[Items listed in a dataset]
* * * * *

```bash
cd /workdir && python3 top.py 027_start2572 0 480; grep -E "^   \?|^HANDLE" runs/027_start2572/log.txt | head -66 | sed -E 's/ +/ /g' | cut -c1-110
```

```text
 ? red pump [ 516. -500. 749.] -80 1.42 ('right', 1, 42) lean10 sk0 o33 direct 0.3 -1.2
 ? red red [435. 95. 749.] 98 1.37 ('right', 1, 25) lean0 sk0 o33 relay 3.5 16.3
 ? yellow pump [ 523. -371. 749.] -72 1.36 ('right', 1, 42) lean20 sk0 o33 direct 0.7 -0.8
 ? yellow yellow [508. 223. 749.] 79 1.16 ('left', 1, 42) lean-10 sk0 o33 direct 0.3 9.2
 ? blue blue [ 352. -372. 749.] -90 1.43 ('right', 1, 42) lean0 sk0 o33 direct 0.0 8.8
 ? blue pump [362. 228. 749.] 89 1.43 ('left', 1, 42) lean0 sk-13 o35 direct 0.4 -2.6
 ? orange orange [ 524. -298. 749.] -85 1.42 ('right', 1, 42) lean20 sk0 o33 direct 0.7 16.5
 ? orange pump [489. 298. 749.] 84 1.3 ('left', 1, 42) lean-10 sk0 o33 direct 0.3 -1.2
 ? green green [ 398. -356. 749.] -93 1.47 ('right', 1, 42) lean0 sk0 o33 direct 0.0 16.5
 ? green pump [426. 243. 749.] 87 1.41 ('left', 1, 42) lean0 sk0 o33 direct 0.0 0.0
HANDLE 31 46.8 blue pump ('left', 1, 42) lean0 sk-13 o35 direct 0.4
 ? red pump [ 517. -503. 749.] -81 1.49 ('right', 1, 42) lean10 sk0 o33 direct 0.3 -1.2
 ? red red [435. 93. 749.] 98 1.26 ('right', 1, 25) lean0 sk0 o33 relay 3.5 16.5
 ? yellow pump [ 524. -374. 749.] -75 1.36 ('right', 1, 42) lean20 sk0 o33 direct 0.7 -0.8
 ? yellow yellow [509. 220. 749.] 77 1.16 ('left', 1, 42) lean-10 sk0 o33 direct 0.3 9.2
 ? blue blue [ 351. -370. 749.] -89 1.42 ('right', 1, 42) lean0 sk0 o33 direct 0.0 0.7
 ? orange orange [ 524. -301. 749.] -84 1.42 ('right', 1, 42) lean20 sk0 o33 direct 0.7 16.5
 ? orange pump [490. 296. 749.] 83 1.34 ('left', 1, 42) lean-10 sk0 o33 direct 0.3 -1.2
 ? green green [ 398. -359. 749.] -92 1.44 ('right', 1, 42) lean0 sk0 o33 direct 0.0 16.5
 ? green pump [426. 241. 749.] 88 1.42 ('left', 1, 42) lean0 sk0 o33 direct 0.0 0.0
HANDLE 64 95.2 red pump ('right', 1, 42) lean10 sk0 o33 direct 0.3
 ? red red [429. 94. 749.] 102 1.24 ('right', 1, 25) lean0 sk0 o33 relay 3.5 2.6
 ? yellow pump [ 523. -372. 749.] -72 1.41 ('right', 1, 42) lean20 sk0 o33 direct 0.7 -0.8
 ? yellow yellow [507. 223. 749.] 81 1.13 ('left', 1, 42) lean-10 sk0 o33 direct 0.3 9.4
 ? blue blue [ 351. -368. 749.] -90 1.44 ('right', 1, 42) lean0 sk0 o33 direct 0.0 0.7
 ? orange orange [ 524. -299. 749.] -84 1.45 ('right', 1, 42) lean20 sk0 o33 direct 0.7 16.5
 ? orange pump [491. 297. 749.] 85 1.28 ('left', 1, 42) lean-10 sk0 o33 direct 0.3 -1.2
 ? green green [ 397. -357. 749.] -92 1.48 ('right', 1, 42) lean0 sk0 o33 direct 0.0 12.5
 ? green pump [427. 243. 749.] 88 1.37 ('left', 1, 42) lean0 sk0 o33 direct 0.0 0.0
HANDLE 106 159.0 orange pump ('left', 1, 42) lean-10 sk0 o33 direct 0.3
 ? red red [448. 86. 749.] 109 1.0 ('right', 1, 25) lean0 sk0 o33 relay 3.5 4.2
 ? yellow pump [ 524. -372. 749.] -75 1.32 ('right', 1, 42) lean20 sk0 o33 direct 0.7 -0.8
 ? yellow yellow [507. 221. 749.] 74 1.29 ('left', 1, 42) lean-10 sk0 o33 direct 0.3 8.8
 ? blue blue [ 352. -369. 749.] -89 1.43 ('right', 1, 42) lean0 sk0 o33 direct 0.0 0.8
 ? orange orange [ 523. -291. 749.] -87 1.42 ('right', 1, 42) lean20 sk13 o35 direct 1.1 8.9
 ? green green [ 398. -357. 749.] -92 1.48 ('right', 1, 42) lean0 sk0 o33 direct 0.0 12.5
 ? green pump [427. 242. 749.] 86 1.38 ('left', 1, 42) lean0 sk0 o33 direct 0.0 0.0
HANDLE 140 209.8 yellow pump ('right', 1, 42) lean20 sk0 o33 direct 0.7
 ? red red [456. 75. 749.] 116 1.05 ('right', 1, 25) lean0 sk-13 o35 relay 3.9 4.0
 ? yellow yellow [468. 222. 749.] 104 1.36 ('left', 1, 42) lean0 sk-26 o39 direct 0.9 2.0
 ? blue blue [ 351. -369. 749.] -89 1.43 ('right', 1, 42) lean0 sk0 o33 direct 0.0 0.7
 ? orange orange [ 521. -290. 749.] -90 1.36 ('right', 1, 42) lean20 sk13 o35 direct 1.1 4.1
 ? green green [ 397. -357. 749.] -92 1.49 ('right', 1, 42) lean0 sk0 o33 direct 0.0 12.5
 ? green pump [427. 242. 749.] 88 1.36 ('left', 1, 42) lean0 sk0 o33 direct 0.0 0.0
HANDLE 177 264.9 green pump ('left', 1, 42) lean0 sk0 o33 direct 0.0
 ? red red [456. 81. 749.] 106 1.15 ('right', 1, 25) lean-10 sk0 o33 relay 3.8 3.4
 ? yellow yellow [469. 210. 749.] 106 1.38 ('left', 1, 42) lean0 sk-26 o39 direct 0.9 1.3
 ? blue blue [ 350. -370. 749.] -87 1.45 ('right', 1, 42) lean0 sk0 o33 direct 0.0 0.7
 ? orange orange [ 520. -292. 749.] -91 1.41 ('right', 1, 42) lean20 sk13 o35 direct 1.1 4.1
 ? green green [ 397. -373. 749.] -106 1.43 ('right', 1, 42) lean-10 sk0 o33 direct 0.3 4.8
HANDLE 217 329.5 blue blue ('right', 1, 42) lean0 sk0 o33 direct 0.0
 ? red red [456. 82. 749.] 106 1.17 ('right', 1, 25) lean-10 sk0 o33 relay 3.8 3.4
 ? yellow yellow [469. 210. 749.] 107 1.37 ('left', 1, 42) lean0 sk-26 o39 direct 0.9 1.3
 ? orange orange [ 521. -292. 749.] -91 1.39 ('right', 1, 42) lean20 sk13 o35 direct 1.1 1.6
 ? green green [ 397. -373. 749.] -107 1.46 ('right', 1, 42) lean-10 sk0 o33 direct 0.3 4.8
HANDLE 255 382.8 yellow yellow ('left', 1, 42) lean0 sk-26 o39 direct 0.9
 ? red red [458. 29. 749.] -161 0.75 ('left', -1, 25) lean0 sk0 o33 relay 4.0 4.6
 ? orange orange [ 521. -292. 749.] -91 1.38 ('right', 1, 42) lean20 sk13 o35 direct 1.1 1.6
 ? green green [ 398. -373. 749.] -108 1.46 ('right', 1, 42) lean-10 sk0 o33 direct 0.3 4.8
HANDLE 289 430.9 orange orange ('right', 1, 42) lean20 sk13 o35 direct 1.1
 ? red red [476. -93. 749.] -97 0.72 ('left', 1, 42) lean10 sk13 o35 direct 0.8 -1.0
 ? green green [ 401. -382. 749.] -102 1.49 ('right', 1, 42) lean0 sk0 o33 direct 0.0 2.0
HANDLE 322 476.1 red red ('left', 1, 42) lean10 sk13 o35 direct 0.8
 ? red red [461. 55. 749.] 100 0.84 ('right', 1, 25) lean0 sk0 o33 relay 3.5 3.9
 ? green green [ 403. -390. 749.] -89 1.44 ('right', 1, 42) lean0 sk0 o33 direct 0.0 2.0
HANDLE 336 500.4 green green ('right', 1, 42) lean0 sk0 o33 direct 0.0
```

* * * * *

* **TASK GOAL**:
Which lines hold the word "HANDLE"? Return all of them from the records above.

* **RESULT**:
cd /workdir && python3 top.py 027_start2572 0 480; grep -E "^   \?|^HANDLE" runs/027_start2572/log.txt | head -66 | sed -E 's/ +/ /g' | cut -c1-110
HANDLE 31 46.8 blue pump ('left', 1, 42) lean0 sk-13 o35 direct 0.4
HANDLE 64 95.2 red pump ('right', 1, 42) lean10 sk0 o33 direct 0.3
HANDLE 106 159.0 orange pump ('left', 1, 42) lean-10 sk0 o33 direct 0.3
HANDLE 140 209.8 yellow pump ('right', 1, 42) lean20 sk0 o33 direct 0.7
HANDLE 177 264.9 green pump ('left', 1, 42) lean0 sk0 o33 direct 0.0
HANDLE 217 329.5 blue blue ('right', 1, 42) lean0 sk0 o33 direct 0.0
HANDLE 255 382.8 yellow yellow ('left', 1, 42) lean0 sk-26 o39 direct 0.9
HANDLE 289 430.9 orange orange ('right', 1, 42) lean20 sk13 o35 direct 1.1
HANDLE 322 476.1 red red ('left', 1, 42) lean10 sk13 o35 direct 0.8
HANDLE 336 500.4 green green ('right', 1, 42) lean0 sk0 o33 direct 0.0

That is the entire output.